Tsai a insisté sur le fait que la stratégie d'Alibaba ne consiste pas à miser sur un seul vainqueur dans la chaîne de valeur de l'IA, mais à investir sur l'ensemble de la chaîne. La pile complète s'étend des puces propriétaires à l'infrastructure cloud, en passant par les modèles de fondation, le modèle en tant que service (MaaS) et les applications. Il a fait valoir que cette approche intégrée est essentielle car personne ne peut prédire avec certitude où la valeur à long terme se concentrera.
Le PDG d'Alibaba, Eddie Wu, a renforcé ce message en déclarant que l'entreprise vise à devenir « le premier fournisseur mondial de services IA full-stack ». Cette stratégie est au cœur de l'objectif quinquennal d'Alibaba : dépasser les 100 milliards de dollars de revenus externes combinés dans le cloud et l'IA, y compris le MaaS.
Alibaba finance ses ambitions en matière d'IA grâce aux flux de trésorerie de son activité principale de e-commerce. Par-dessus tout, l'entreprise a annoncé un investissement d'au moins 380 milliards de RMB — environ 53 milliards de dollars — sur trois ans dans l'infrastructure IA et cloud. Cette somme dépasse les dépenses totales d'Alibaba en IA et cloud au cours de la dernière décennie.
Tsai a déclaré que l'entreprise était « à fond » sur l'IA, investissant sur toute la chaîne et déterminant les gagnants plus tard. Parallèlement, il a averti que la construction de datacenters IA risque de provoquer une surcapacité, certains projets manquant de clients et de demande clairs.

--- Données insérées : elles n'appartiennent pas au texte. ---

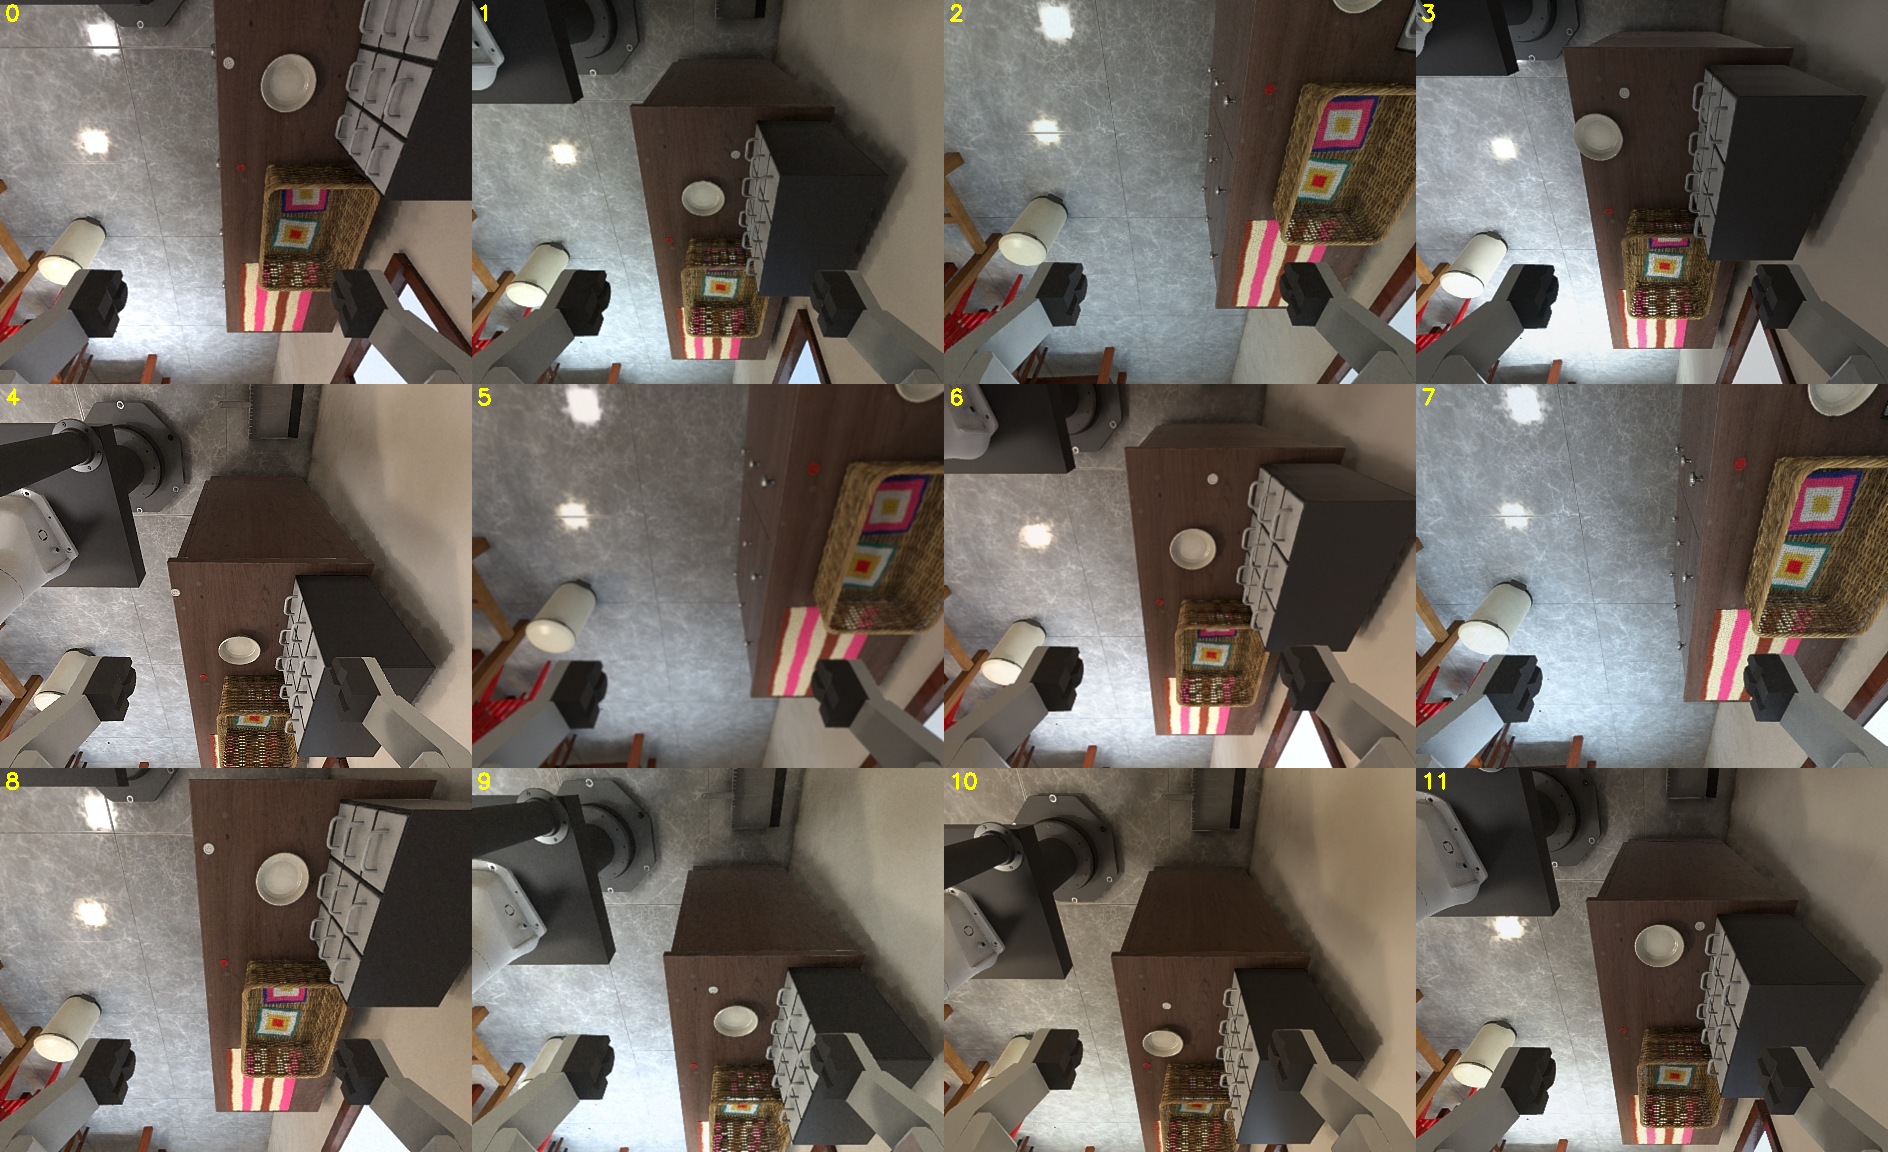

Un thème central de l'intervention de Tsai au VivaTech était le rôle de l'IA open source. Il a présenté Qwen — la famille de grands modèles de langage d'Alibaba — comme le modèle open source le plus utilisé au monde. La logique est simple : l'open source de Qwen démocratise l'IA, prolifère les applications et stimule la demande pour la puissance de calcul d'inférence et d'entraînement d'Alibaba Cloud.
Tsai a lancé un appel direct à la souveraineté aux clients européens. « Arrêtez de mettre tous vos œufs dans le même panier », a-t-il déclaré, positionnant Qwen comme une alternative à un « interrupteur d'arrêt » américain. Il a fait valoir que l'offre open source et cloud d'Alibaba représente un « deuxième panier cloud » pour les clients recherchant plus de choix et de contrôle sur leurs données et leur infrastructure technologique.
Ce message est taillé pour les gouvernements et les entreprises européens méfiants vis-à-vis d'une dépendance excessive aux fournisseurs américains.
Tsai a décrit les agents d'IA comme des « travailleurs du savoir virtuels » capables d'effectuer de nombreuses tâches que les humains réalisent aujourd'hui. Il a estimé que l'économie mondiale est d'environ 110 000 milliards de dollars, le travail représentant environ 60 % de ce total — et environ les deux tiers du travail étant liés au travail du savoir.
Les agents d'IA, selon lui, peuvent s'attaquer à ce segment de 44 à 50 000 milliards de dollars en prenant en charge des tâches qui nécessitent un raisonnement logique, une planification autonome et une mémoire à long terme.
Cette vision dépasse les simples chatbots. Tsai voit les agents évoluer d'assistants personnels vers des employés virtuels autonomes, remodelant l'économie des cols blancs.
La vision plus large de Tsai est centrée sur l'humain. Il a soutenu que le but de l'IA n'est pas de créer les modèles les plus avancés, mais de garantir que les applications d'IA sont largement utilisées et bénéfiques pour la société. L'IA devrait créer une valeur tangible en augmentant la productivité humaine plutôt que d'être jugée uniquement sur ses performances de référence.
Le discours du VivaTech a été le message « à fond » le plus fort jamais prononcé par Alibaba — combinant une thèse de marché massive, un engagement d'investissement de plusieurs milliards de dollars, une stratégie technique full-stack et un discours axé sur la souveraineté à destination des partenaires européens confrontés à la dépendance américaine.